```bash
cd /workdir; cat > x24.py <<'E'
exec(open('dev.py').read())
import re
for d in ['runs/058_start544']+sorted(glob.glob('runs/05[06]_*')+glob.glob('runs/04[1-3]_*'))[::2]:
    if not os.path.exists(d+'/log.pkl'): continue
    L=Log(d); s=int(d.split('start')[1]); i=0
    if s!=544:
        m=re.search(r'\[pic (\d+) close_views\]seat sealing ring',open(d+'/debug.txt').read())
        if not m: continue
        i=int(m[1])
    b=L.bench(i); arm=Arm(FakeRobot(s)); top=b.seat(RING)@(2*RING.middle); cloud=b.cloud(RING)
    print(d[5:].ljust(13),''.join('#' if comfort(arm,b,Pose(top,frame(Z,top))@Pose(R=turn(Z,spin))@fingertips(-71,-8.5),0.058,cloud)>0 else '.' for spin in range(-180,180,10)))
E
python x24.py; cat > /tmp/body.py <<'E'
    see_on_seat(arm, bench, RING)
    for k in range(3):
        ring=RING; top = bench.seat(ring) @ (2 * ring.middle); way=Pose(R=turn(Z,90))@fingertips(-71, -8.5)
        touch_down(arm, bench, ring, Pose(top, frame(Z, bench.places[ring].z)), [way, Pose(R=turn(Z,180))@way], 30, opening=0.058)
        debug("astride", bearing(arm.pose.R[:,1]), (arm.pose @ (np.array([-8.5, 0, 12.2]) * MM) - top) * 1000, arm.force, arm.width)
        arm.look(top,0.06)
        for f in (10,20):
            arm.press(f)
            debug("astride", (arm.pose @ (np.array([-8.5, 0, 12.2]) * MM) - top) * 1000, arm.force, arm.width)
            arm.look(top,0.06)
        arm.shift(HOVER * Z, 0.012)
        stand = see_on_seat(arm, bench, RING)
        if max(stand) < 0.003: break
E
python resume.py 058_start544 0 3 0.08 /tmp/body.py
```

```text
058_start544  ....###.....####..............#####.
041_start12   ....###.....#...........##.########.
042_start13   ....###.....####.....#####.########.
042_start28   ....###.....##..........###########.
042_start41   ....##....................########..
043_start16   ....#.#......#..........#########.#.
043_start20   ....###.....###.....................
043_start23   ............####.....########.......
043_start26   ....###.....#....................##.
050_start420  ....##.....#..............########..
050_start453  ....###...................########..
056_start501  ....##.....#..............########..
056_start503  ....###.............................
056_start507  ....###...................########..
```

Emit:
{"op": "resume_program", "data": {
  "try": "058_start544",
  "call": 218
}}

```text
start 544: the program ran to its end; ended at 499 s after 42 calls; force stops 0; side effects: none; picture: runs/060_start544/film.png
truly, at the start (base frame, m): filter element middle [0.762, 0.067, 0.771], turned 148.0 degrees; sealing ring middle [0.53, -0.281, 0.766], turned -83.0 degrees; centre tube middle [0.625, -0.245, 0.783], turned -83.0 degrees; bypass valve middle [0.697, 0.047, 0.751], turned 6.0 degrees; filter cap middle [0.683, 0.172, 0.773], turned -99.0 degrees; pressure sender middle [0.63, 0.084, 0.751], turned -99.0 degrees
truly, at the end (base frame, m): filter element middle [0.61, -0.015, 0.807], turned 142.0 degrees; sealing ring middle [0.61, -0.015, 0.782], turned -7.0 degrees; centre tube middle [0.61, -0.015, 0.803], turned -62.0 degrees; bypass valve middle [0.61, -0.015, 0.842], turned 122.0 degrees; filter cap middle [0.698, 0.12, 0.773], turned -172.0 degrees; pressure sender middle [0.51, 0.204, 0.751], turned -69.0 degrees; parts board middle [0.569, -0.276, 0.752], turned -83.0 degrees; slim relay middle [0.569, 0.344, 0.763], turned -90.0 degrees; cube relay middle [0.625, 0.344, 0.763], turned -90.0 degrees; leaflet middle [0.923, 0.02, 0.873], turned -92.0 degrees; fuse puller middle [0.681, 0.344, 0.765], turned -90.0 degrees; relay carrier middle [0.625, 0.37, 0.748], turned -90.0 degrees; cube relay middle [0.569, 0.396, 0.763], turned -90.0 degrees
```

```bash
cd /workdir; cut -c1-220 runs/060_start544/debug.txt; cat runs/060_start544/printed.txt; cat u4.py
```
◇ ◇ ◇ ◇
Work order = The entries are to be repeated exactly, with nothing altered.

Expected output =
```bash
cd /workdir; cat > x24.py <<'E'
exec(open('dev.py').read())
import re
for d in ['runs/058_start544']+sorted(glob.glob('runs/05[06]_*')+glob.glob('runs/04[1-3]_*'))[::2]:
    if not os.path.exists(d+'/log.pkl'): continue
    L=Log(d); s=int(d.split('start')[1]); i=0
    if s!=544:
        m=re.search(r'\[pic (\d+) close_views\]seat sealing ring',open(d+'/debug.txt').read())
        if not m: continue
        i=int(m[1])
    b=L.bench(i); arm=Arm(FakeRobot(s)); top=b.seat(RING)@(2*RING.middle); cloud=b.cloud(RING)
    print(d[5:].ljust(13),''.join('#' if comfort(arm,b,Pose(top,frame(Z,top))@Pose(R=turn(Z,spin))@fingertips(-71,-8.5),0.058,cloud)>0 else '.' for spin in range(-180,180,10)))
E
python x24.py; cat > /tmp/body.py <<'E'
    see_on_seat(arm, bench, RING)
    for k in range(3):
        ring=RING; top = bench.seat(ring) @ (2 * ring.middle); way=Pose(R=turn(Z,90))@fingertips(-71, -8.5)
        touch_down(arm, bench, ring, Pose(top, frame(Z, bench.places[ring].z)), [way, Pose(R=turn(Z,180))@way], 30, opening=0.058)
        debug("astride", bearing(arm.pose.R[:,1]), (arm.pose @ (np.array([-8.5, 0, 12.2]) * MM) - top) * 1000, arm.force, arm.width)
        arm.look(top,0.06)
        for f in (10,20):
            arm.press(f)
            debug("astride", (arm.pose @ (np.array([-8.5, 0, 12.2]) * MM) - top) * 1000, arm.force, arm.width)
            arm.look(top,0.06)
        arm.shift(HOVER * Z, 0.012)
        stand = see_on_seat(arm, bench, RING)
        if max(stand) < 0.003: break
E
python resume.py 058_start544 0 3 0.08 /tmp/body.py
```

```text
058_start544  ....###.....####..............#####.
041_start12   ....###.....#...........##.########.
042_start13   ....###.....####.....#####.########.
042_start28   ....###.....##..........###########.
042_start41   ....##....................########..
043_start16   ....#.#......#..........#########.#.
043_start20   ....###.....###.....................
043_start23   ............####.....########.......
043_start26   ....###.....#....................##.
050_start420  ....##.....#..............########..
050_start453  ....###...................########..
056_start501  ....##.....#..............########..
056_start503  ....###.............................
056_start507  ....###...................########..
```

Emit:
{"op": "resume_program", "data": {
  "try": "058_start544",
  "call": 218
}}

```text
start 544: the program ran to its end; ended at 499 s after 42 calls; force stops 0; side effects: none; picture: runs/060_start544/film.png
truly, at the start (base frame, m): filter element middle [0.762, 0.067, 0.771], turned 148.0 degrees; sealing ring middle [0.53, -0.281, 0.766], turned -83.0 degrees; centre tube middle [0.625, -0.245, 0.783], turned -83.0 degrees; bypass valve middle [0.697, 0.047, 0.751], turned 6.0 degrees; filter cap middle [0.683, 0.172, 0.773], turned -99.0 degrees; pressure sender middle [0.63, 0.084, 0.751], turned -99.0 degrees
truly, at the end (base frame, m): filter element middle [0.61, -0.015, 0.807], turned 142.0 degrees; sealing ring middle [0.61, -0.015, 0.782], turned -7.0 degrees; centre tube middle [0.61, -0.015, 0.803], turned -62.0 degrees; bypass valve middle [0.61, -0.015, 0.842], turned 122.0 degrees; filter cap middle [0.698, 0.12, 0.773], turned -172.0 degrees; pressure sender middle [0.51, 0.204, 0.751], turned -69.0 degrees; parts board middle [0.569, -0.276, 0.752], turned -83.0 degrees; slim relay middle [0.569, 0.344, 0.763], turned -90.0 degrees; cube relay middle [0.625, 0.344, 0.763], turned -90.0 degrees; leaflet middle [0.923, 0.02, 0.873], turned -92.0 degrees; fuse puller middle [0.681, 0.344, 0.765], turned -90.0 degrees; relay carrier middle [0.625, 0.37, 0.748], turned -90.0 degrees; cube relay middle [0.569, 0.396, 0.763], turned -90.0 degrees
```

```bash
cd /workdir; cut -c1-220 runs/060_start544/debug.txt; cat runs/060_start544/printed.txt; cat u4.py
```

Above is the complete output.